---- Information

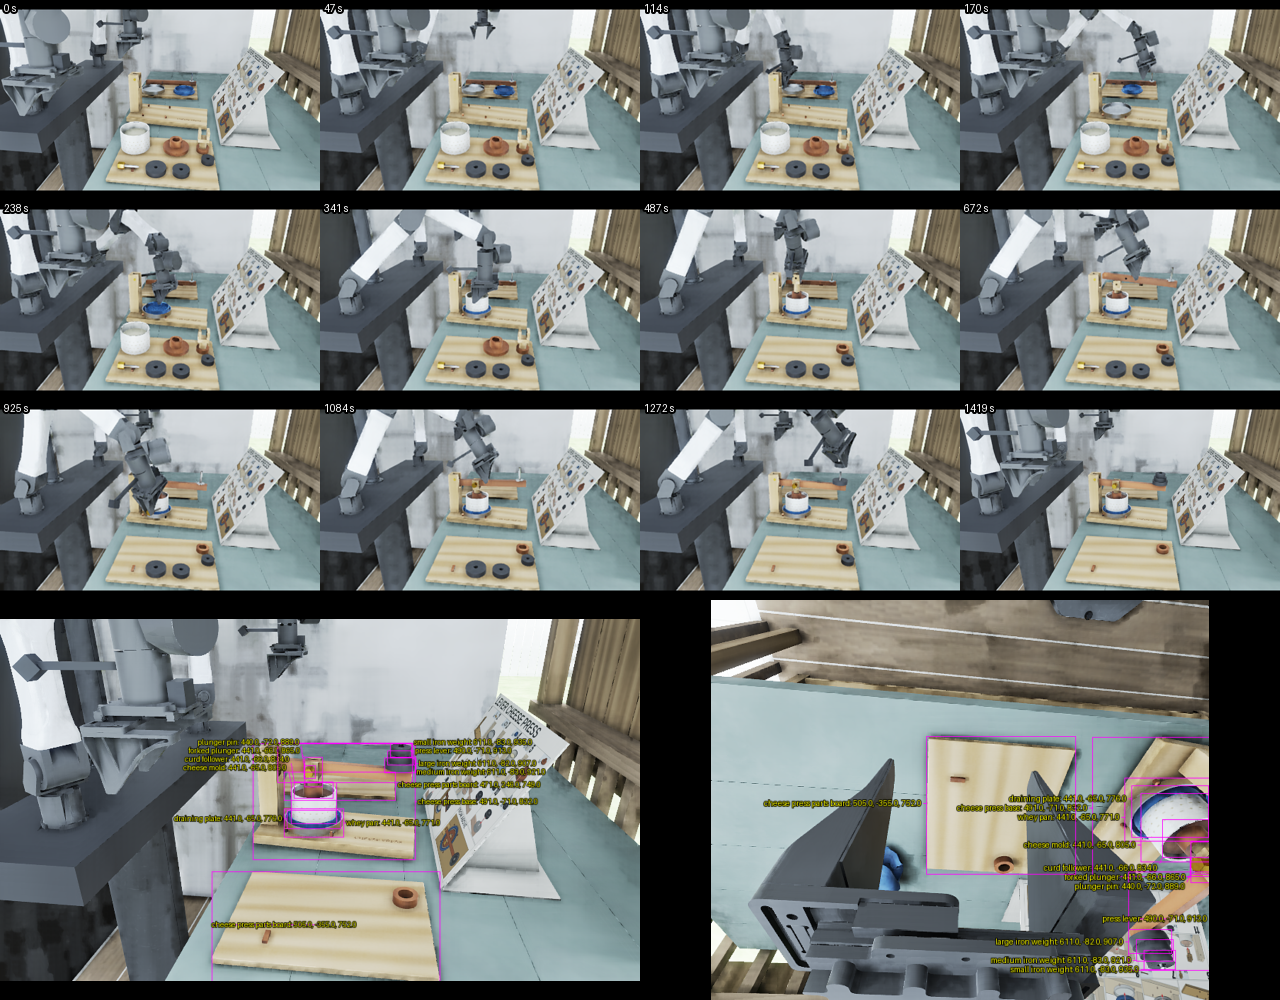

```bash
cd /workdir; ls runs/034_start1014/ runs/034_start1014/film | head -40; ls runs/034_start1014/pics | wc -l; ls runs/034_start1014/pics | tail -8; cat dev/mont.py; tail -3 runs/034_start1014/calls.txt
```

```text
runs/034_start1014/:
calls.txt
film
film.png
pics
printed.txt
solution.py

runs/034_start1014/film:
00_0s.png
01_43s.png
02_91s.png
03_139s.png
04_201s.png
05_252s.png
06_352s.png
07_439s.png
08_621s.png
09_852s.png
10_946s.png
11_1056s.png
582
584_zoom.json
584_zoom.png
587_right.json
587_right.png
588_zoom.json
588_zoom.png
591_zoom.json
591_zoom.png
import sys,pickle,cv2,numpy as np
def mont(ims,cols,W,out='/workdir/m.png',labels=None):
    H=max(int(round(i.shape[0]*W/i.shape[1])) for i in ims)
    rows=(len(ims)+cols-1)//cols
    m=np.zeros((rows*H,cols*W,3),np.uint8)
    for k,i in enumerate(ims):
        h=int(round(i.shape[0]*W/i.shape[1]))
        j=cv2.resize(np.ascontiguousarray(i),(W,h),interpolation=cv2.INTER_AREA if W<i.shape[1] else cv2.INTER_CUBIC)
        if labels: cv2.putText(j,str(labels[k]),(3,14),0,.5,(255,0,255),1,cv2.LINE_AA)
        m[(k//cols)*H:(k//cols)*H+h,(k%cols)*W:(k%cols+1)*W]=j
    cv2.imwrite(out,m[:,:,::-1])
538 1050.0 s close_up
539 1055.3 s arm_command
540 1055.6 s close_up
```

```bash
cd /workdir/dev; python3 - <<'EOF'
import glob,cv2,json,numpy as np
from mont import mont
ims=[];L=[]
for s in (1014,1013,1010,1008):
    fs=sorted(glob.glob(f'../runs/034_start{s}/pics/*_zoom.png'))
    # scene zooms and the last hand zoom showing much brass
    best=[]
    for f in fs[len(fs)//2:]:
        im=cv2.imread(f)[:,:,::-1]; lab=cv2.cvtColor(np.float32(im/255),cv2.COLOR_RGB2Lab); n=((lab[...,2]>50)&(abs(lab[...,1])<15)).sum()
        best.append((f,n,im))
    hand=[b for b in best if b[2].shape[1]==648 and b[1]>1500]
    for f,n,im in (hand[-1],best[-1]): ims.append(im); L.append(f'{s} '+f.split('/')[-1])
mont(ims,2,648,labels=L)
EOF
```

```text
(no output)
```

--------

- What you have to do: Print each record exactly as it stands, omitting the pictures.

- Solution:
```bash
cd /workdir; ls runs/034_start1014/ runs/034_start1014/film | head -40; ls runs/034_start1014/pics | wc -l; ls runs/034_start1014/pics | tail -8; cat dev/mont.py; tail -3 runs/034_start1014/calls.txt
```

```text
runs/034_start1014/:
calls.txt
film
film.png
pics
printed.txt
solution.py

runs/034_start1014/film:
00_0s.png
01_43s.png
02_91s.png
03_139s.png
04_201s.png
05_252s.png
06_352s.png
07_439s.png
08_621s.png
09_852s.png
10_946s.png
11_1056s.png
582
584_zoom.json
584_zoom.png
587_right.json
587_right.png
588_zoom.json
588_zoom.png
591_zoom.json
591_zoom.png
import sys,pickle,cv2,numpy as np
def mont(ims,cols,W,out='/workdir/m.png',labels=None):
    H=max(int(round(i.shape[0]*W/i.shape[1])) for i in ims)
    rows=(len(ims)+cols-1)//cols
    m=np.zeros((rows*H,cols*W,3),np.uint8)
    for k,i in enumerate(ims):
        h=int(round(i.shape[0]*W/i.shape[1]))
        j=cv2.resize(np.ascontiguousarray(i),(W,h),interpolation=cv2.INTER_AREA if W<i.shape[1] else cv2.INTER_CUBIC)
        if labels: cv2.putText(j,str(labels[k]),(3,14),0,.5,(255,0,255),1,cv2.LINE_AA)
        m[(k//cols)*H:(k//cols)*H+h,(k%cols)*W:(k%cols+1)*W]=j
    cv2.imwrite(out,m[:,:,::-1])
538 1050.0 s close_up
539 1055.3 s arm_command
540 1055.6 s close_up
```

```bash
cd /workdir/dev; python3 - <<'EOF'
import glob,cv2,json,numpy as np
from mont import mont
ims=[];L=[]
for s in (1014,1013,1010,1008):
    fs=sorted(glob.glob(f'../runs/034_start{s}/pics/*_zoom.png'))
    # scene zooms and the last hand zoom showing much brass
    best=[]
    for f in fs[len(fs)//2:]:
        im=cv2.imread(f)[:,:,::-1]; lab=cv2.cvtColor(np.float32(im/255),cv2.COLOR_RGB2Lab); n=((lab[...,2]>50)&(abs(lab[...,1])<15)).sum()
        best.append((f,n,im))
    hand=[b for b in best if b[2].shape[1]==648 and b[1]>1500]
    for f,n,im in (hand[-1],best[-1]): ims.append(im); L.append(f'{s} '+f.split('/')[-1])
mont(ims,2,648,labels=L)
EOF
```

```text
(no output)
```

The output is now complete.